Cómo evitar errores en el trasplante de cultivos

El trasplante es la operación más delicada a la que se puede someter una planta de huerto. Sin embargo, en muchos casos es indispensable para adaptar nuestras condiciones climáticas plantas con un ciclo exigente de temperaturas, o para reducir el tiempo de cultivo, del mismo modo, el trasplante tras semillado permite la elección de las plántulas de futuro para nuestro huerto y permite un mejor control de las plagas de inicio de plantación.

 

 

Plantulas esperando el trasplante

Las plantitas cuando han emitido de su 4ª o 5ª hoja, en algunas publicaciones se indica alrededor de 20 días de su siembra, se suelen pasar del semillero, bien tabla semillero, bien bandejas alveolares o pequeñas macetas o cepellones, a la tierra definitiva donde crecerán. Hay que tener en cuenta que los cotiledones, deberán convenientemente haber sido consumidos, y es un error contar los mismos como un par de hojas.

 

 

Planta en cepellón, casi lista para el trasplante

En este proceso se produce una pausa vegetativa, puesto que este proceso representa un shock para la joven planta, que ocasiones tiene perdida de raíz, tiene fuerte transpiración o sufre de shock lumínico. Tras esta crisis del trasplante, la planta reanuda su crecimiento rápidamente. Este período es con diferencia el más delicado, porque es muy sencillo cometer errores que afecten posteriormente a todo el ciclo vegetativo de la planta, y merme quizás las cosechas.

Trasplante inadecuado de plántulas de zanahoria, se aprecia el evidente shock hídrico sufrido.

Esta fase crítica de los días siguientes a los trasplantes puede evitarse cultivando las plantas en semilleros individuales, ya sean macetas o bandejas con alveolos, que permite en trasplante con pan de tierra y en algunos pasos si se prolonga su crecimiento en alveolo evitan el revirado de la raíz y permiten el auto repicado de la raíz de la planta.

Las macetas alveolares. Un gran solución para el correcto trasplante.

Trabajando con un pan de tierra por plántula se logra:

  1. No se interrumpe la fase vegetativa de la planta de manera acusada, y se evitan retrasos en el crecimiento y producción.
  2. Se registra un ligero adelanto en las producciones y se incrementa el período de cosecha.
  3. Se obtienen mejores cosechas y menos daños en raíces.
  4. Se hace un uso más eficiente de las semillas, pero con la contrapartida que si la elección de semillas de calidad no es adecuada implica un incremento del trabajo y uso de sustrato, no obstante el sustrato puede ser reutilizado o compostado en casos de no germinación.

Después del trasplante las plántulas son muy sensibles y precisan de cuidados, como riegos, coberturas, protecciones del viento, animales, etc. Para reanudar su crecimiento.

 

Así podemos resumir los errores de trasplante en el siguiente listado sintético:

 

  1.  No respetar algunas precauciones al coger las plantas del semillero: Es fundamental días antes al trasplante que dejes de regar o que riegues ligeramente las macetas o alveolos a trasplantar, de este modo la tierra pesa menos y las raíces conforman un pan fácilmente extraíble. Nos podemos ayudar de pequeñas herramientas como cucharillas alargadas o pequeños palos, todo sin borde o puntas cortantes. Otro error que se suele dar es voltear la plántula con la esperanza de sacar el pan de tierra y que se desmorone todo, o rompamos la plántula.
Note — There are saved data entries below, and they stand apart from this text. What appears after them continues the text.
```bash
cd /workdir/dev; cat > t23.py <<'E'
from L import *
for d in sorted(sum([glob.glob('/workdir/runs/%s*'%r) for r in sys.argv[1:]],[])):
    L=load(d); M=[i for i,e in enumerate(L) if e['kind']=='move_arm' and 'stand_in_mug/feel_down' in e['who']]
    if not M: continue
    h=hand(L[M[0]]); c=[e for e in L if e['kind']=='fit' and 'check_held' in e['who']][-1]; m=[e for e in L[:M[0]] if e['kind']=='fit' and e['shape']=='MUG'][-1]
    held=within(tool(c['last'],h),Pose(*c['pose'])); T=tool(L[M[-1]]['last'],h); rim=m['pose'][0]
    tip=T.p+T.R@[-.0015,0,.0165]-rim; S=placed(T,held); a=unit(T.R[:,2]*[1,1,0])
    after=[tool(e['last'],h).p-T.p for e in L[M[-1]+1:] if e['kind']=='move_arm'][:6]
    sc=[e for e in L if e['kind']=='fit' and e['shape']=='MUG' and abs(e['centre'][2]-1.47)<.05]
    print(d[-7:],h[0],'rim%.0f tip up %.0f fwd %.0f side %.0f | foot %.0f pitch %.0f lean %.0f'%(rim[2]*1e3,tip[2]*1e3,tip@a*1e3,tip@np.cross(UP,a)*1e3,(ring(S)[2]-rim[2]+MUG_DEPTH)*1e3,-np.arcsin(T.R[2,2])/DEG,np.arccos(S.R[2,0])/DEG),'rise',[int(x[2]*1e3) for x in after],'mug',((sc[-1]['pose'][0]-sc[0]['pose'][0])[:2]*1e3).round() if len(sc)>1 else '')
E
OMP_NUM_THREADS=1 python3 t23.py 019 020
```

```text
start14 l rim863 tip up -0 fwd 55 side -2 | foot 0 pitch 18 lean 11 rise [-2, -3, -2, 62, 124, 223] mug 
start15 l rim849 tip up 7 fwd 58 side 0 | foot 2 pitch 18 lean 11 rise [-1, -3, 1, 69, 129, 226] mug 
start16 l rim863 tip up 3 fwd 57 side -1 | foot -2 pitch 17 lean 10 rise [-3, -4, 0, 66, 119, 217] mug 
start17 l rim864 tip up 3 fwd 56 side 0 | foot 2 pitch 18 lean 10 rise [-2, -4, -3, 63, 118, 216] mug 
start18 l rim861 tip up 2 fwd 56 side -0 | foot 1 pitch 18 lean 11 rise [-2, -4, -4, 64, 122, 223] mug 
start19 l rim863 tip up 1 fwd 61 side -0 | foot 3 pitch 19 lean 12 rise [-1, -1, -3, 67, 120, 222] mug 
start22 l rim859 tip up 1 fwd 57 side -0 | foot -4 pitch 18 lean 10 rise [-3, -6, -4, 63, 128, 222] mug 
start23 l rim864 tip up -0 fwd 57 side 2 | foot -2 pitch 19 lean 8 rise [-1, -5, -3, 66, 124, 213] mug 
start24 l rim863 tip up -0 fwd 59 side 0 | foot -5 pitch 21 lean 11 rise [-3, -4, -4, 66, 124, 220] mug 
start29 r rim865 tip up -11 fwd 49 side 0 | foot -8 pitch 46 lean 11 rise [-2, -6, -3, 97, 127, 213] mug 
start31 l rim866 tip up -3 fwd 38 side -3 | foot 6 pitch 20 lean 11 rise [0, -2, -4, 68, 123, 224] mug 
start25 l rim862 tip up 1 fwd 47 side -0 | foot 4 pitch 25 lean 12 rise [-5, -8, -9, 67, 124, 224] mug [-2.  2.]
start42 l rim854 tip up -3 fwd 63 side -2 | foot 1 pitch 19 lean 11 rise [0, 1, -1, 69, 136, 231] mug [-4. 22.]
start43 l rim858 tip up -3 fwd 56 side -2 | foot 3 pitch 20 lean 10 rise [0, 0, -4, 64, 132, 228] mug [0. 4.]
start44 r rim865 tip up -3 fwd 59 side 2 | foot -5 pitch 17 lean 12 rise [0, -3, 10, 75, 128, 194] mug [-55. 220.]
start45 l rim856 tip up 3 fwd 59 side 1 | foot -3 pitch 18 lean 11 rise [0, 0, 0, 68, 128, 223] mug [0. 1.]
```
Una solución al respecto es comprimir con las manos o dedos la maceta por todo sus lados de todo que la tierra quede suficientemente apretada para ser desmoldada.
  2. Limpiar la tierra que queda pegadas a las raíces de los plantones con las manos o agua cuando se trasplanta a raíz desnuda: Las radículas al tener adheridos fragmentos, aunque pequeños, de tierra, continúan llevando a cabo su actividad de absorción de agua y sales minerales. Eliminar estos fragmentos produce la rotura de estas raíces tan importantes.
  3. Trasplantar al azar plantitas, sin realizar una selección de las mejores plantas y sin eliminar las que han crecido demasiado o las que son demasiado finas o no han crecido lo suficiente: La selección es importante para el trasplante, ya que permite que los esfuerzos de cultivo se centren en plantas que van a sobrevivir y van a dar las mejores producciones. Esta selección comporta la posibilidad de valorar el factor fitosanitario: ya que se eliminan las plantas que presentan órganos alterados (hojas deformadas o parcialmente comidas), plantas muy afectas por plagas o posibles vectores de enfermedades, variaciones cromáticas con respecto a la coloración normal de la especie e incluso plántulas con algún defecto genético que las hace inviables, y fácilmente detectable a simple vista.